> On Dec 11, 2019, at 7:53 AM, Eric Bresie <[email protected]> wrote:
>
> Would this be as simple as a stack with the current line indentation added
> and then continue to peek at current and then pop off when a change of
> indentation change may occur (i.e. end of block of code, new statement, new
> expression, etc.)?
I think actually doing the indentation with the plugin may be more work than
needed for this plugin. It may be simpler to just figure out what the
indentation should be and then change the NetBeans indentation preferences to
the values you figured out. NetBeans already has indentation code so let
NetBeans do the work.
>>>>>> For any indentation
>>>>>> info that can not be gleaned
>>>>>> from the file, it should fall back to the preferences
>
> Not sure what is meant here?
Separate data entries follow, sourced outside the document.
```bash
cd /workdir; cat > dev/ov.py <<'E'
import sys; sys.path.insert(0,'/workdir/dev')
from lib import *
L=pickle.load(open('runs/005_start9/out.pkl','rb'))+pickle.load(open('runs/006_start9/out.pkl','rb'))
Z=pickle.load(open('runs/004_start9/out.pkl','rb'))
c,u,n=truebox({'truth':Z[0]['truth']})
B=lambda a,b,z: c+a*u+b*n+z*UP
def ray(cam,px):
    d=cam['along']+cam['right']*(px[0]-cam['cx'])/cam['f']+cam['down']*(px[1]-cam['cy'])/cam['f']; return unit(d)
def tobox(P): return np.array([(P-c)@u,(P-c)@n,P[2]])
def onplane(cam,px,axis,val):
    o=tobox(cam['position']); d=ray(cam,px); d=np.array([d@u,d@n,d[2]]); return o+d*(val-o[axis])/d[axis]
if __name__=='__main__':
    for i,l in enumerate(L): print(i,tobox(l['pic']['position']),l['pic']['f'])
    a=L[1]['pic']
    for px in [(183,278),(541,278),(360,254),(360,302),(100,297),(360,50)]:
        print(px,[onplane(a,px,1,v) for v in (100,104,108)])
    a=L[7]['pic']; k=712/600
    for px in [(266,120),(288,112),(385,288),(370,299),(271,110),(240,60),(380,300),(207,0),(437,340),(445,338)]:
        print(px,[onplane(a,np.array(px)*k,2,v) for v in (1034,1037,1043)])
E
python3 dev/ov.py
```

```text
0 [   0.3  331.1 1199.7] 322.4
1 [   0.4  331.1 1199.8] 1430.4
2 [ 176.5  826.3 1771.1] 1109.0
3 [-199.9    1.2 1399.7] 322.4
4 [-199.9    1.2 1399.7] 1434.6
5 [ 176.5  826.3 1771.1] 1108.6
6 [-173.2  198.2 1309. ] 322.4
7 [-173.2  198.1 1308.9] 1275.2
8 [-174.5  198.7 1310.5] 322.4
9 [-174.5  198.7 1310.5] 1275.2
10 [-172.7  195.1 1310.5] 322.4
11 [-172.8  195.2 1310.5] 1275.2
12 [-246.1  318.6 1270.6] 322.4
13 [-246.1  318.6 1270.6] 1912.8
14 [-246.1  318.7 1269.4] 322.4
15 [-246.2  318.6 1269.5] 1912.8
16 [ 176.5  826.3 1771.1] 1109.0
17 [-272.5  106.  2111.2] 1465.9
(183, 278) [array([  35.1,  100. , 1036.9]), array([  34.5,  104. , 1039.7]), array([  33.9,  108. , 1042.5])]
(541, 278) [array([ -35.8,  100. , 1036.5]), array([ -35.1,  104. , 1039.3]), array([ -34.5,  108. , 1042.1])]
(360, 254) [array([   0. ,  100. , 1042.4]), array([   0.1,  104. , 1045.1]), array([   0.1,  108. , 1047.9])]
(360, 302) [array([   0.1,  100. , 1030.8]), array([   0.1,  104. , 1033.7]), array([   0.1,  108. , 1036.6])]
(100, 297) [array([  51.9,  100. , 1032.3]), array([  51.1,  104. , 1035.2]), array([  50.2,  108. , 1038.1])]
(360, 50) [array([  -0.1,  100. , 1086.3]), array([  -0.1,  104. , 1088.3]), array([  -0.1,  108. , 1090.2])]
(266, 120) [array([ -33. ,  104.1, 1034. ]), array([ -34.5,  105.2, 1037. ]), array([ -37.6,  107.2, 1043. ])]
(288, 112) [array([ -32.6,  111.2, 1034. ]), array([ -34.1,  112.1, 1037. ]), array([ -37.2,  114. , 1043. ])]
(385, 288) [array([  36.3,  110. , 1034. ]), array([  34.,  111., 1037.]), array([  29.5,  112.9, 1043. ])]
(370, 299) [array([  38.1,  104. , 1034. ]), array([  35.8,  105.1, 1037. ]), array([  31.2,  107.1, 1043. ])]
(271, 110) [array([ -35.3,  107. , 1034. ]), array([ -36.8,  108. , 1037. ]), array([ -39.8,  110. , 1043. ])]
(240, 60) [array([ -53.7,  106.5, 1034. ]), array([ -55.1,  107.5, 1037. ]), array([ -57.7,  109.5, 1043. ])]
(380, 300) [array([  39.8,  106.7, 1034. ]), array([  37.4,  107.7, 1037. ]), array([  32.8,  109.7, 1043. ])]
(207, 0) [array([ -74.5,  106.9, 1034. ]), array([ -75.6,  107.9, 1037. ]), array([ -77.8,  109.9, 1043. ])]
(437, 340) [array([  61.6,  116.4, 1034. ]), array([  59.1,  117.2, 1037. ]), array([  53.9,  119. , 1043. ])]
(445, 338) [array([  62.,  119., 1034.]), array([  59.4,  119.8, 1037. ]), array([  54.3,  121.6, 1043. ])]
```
Assume this would be on an empty file or a case
> when no indentation is present on the line.
>
> How is this different from current Netbeans indentation capabilities?
Yep, for a new file, it would just use the NetBeans preferences for
indentation. But there are also "in between" cases where some information is
available from the file being edited but some is not. For example, consider
opening this file:
package foo;
public class Bar {
public int wazoo;
}
There is enough Information to know that the standard indentation is 1 tab, but
you don’t have enough information to know what the label indentation or
continuation indentation should be. The plugin would need to fall back to the
NetBeans prefs to "figure out" sensible values for these.
While not rocket science, this isn’t entirely straightforward because you can’t
just copy the NetBeans prefs. Continuing the example above, if NetBeans
specifies that the standard indentation is 2 spaces and the continuation
indentation is also 2 spaces, you can figure out that the continuation
indentation for this file should be one tab. If in NetBeans the continuation
indentation was 4 spaces (twice the standard indentation), the continuation
indentation for this file should be 2 tabs.